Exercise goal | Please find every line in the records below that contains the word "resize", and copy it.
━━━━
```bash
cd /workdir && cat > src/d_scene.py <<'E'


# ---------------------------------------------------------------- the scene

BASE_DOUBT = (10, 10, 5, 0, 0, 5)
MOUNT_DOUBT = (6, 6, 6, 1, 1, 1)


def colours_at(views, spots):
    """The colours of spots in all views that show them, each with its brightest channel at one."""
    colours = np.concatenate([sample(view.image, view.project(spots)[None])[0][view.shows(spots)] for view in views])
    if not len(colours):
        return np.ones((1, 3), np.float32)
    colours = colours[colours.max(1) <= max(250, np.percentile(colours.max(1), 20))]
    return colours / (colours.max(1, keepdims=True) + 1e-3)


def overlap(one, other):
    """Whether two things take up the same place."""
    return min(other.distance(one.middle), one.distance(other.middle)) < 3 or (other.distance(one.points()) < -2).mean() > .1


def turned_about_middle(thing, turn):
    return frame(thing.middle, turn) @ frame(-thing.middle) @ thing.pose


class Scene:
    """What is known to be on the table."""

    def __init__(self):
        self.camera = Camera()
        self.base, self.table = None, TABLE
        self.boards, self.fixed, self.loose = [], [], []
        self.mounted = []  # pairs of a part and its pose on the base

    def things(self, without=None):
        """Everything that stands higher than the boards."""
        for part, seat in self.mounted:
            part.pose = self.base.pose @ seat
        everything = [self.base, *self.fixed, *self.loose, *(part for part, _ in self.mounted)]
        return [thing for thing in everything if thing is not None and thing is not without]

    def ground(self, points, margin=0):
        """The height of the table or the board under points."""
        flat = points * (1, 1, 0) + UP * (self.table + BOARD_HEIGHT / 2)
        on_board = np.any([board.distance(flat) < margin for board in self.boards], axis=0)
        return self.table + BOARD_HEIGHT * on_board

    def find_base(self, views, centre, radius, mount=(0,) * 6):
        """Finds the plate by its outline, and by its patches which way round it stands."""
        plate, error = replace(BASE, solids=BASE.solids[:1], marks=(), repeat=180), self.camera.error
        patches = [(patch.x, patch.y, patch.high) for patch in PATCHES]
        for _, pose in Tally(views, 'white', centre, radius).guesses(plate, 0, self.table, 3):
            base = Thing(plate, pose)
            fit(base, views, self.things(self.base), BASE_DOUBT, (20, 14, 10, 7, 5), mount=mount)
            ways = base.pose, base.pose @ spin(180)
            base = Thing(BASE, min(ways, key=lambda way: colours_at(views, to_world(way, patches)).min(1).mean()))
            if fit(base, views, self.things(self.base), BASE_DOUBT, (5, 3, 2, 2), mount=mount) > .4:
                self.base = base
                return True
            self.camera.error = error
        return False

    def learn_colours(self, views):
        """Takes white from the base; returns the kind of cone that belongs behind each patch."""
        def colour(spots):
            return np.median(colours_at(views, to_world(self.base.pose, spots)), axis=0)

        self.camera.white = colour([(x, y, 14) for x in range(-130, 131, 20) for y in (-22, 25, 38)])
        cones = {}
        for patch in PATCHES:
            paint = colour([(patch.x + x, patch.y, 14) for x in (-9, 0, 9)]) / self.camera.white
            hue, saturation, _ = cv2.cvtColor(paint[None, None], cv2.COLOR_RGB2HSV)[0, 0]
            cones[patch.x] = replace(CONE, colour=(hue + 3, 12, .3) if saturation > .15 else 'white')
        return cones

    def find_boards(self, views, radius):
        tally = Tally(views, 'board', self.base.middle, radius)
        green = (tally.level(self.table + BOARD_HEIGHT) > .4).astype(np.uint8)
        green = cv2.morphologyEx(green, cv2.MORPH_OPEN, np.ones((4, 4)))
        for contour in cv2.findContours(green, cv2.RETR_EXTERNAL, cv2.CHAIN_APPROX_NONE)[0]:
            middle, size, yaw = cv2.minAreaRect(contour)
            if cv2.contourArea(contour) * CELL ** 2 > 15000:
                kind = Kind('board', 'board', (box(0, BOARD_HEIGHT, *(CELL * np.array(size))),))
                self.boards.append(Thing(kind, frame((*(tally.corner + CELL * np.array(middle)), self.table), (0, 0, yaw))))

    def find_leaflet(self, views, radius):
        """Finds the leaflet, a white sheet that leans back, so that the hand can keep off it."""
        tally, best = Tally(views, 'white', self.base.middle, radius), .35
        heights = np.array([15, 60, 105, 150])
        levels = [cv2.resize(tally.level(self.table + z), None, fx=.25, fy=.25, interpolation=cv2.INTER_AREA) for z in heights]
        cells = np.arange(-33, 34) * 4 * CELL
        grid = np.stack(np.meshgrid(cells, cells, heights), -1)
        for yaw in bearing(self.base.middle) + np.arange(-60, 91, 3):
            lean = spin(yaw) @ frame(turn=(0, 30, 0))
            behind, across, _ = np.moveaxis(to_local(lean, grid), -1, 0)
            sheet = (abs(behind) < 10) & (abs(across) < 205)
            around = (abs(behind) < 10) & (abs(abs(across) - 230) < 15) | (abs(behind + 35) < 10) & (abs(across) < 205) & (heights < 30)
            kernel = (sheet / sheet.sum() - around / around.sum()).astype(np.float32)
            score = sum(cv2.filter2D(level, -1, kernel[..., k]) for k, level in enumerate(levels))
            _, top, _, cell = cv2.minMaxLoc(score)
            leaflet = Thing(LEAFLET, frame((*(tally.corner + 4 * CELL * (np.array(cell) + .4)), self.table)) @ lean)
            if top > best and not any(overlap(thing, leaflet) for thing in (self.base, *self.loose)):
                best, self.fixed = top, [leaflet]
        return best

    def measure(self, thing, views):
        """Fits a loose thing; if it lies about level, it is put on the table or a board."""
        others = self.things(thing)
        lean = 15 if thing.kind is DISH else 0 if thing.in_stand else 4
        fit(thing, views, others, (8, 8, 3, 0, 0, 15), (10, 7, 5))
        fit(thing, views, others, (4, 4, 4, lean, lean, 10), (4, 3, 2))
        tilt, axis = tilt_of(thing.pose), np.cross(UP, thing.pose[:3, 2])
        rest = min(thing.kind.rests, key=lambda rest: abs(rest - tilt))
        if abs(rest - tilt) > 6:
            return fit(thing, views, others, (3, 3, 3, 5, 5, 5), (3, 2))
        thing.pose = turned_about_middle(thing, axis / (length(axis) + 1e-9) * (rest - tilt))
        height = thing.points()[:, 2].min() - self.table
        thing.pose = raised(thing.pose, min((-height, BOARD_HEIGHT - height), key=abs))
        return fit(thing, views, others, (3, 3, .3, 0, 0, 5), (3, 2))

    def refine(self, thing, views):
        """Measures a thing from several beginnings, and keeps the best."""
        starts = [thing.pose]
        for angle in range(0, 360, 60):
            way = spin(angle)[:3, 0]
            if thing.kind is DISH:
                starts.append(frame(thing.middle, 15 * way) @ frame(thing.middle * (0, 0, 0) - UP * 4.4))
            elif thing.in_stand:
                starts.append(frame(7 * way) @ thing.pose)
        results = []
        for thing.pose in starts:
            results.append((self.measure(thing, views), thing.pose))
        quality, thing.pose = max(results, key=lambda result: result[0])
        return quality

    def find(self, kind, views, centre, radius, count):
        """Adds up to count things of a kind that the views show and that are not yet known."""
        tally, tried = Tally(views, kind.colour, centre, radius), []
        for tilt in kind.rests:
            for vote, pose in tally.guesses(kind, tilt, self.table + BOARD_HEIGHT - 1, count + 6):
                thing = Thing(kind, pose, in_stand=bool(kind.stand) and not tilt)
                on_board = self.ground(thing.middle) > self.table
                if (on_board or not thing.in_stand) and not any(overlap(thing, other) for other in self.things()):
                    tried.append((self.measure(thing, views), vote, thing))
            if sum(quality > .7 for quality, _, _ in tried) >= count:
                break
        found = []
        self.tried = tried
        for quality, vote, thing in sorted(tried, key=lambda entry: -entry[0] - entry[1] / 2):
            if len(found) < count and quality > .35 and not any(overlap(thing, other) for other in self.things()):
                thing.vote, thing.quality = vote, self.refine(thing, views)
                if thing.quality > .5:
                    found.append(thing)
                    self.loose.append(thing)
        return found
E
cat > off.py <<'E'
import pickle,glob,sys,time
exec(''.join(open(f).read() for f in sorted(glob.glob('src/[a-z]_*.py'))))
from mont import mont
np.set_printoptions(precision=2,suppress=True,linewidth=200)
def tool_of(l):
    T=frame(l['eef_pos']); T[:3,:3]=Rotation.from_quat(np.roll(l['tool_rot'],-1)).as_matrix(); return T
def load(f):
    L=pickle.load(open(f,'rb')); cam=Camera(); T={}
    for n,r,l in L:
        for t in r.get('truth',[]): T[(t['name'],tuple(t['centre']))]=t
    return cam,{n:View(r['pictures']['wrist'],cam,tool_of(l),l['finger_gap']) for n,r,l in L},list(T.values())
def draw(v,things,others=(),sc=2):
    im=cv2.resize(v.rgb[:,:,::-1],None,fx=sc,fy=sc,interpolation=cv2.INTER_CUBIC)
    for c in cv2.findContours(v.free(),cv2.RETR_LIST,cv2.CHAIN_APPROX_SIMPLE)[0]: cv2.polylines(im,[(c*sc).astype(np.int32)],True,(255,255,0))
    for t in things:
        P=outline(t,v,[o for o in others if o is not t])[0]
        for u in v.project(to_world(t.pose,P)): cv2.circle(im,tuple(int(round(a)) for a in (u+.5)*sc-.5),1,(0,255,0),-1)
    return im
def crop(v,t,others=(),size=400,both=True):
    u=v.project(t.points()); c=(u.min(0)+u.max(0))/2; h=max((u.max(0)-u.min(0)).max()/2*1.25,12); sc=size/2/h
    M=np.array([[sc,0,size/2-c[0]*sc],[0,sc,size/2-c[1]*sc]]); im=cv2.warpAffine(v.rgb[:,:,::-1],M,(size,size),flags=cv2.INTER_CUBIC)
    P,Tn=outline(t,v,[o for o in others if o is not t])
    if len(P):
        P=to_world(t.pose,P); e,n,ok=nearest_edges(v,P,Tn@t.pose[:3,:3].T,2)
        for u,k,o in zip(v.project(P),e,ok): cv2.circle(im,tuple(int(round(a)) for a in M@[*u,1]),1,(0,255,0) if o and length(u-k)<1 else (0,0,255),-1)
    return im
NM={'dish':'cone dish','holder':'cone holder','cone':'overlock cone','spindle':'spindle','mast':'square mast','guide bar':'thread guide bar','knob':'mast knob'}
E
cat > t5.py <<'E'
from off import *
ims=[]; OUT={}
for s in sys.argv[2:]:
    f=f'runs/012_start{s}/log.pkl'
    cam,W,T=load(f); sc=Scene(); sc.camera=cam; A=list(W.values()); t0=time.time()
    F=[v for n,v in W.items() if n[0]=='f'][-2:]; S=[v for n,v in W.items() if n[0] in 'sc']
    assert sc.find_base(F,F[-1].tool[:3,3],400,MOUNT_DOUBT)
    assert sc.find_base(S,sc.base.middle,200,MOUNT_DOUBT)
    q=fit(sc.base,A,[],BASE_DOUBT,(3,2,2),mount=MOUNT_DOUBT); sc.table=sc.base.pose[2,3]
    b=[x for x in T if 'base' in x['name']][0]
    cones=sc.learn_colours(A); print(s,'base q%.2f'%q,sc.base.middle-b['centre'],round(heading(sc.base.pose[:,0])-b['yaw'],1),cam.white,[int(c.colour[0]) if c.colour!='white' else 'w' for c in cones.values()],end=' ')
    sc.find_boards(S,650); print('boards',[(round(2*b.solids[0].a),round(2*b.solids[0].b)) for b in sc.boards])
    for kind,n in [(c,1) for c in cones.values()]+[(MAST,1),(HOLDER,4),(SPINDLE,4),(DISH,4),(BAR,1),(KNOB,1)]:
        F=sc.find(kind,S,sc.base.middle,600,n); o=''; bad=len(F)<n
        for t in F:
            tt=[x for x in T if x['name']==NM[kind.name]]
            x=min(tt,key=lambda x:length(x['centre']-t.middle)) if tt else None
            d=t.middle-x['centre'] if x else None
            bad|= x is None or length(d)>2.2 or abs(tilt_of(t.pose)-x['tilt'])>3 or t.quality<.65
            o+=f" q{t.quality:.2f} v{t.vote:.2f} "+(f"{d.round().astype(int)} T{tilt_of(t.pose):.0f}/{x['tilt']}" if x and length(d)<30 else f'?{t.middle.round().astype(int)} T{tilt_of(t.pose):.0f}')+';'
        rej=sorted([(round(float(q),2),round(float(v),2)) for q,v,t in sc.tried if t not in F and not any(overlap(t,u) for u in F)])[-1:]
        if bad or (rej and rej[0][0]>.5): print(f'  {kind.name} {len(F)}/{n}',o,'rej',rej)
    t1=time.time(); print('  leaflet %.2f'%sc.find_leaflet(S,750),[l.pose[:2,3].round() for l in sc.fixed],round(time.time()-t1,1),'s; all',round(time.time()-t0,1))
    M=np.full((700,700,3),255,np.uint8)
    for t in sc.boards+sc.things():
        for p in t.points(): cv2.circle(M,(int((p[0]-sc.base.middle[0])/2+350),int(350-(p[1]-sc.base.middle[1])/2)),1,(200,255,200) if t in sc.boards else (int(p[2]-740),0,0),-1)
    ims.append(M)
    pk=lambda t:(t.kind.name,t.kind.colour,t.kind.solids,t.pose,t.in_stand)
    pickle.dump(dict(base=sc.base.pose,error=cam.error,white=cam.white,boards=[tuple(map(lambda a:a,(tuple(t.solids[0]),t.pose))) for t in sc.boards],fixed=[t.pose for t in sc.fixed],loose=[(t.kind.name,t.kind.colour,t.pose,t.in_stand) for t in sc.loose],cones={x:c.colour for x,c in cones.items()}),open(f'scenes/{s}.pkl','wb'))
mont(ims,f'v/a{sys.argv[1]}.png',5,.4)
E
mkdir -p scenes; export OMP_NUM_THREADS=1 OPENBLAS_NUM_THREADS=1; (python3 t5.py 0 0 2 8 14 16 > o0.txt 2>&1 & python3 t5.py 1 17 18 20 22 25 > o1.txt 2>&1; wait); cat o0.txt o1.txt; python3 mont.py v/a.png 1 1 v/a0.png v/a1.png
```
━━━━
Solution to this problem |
        levels = [cv2.resize(tally.level(self.table + z), None, fx=.25, fy=.25, interpolation=cv2.INTER_AREA) for z in heights]
    im=cv2.resize(v.rgb[:,:,::-1],None,fx=sc,fy=sc,interpolation=cv2.INTER_CUBIC)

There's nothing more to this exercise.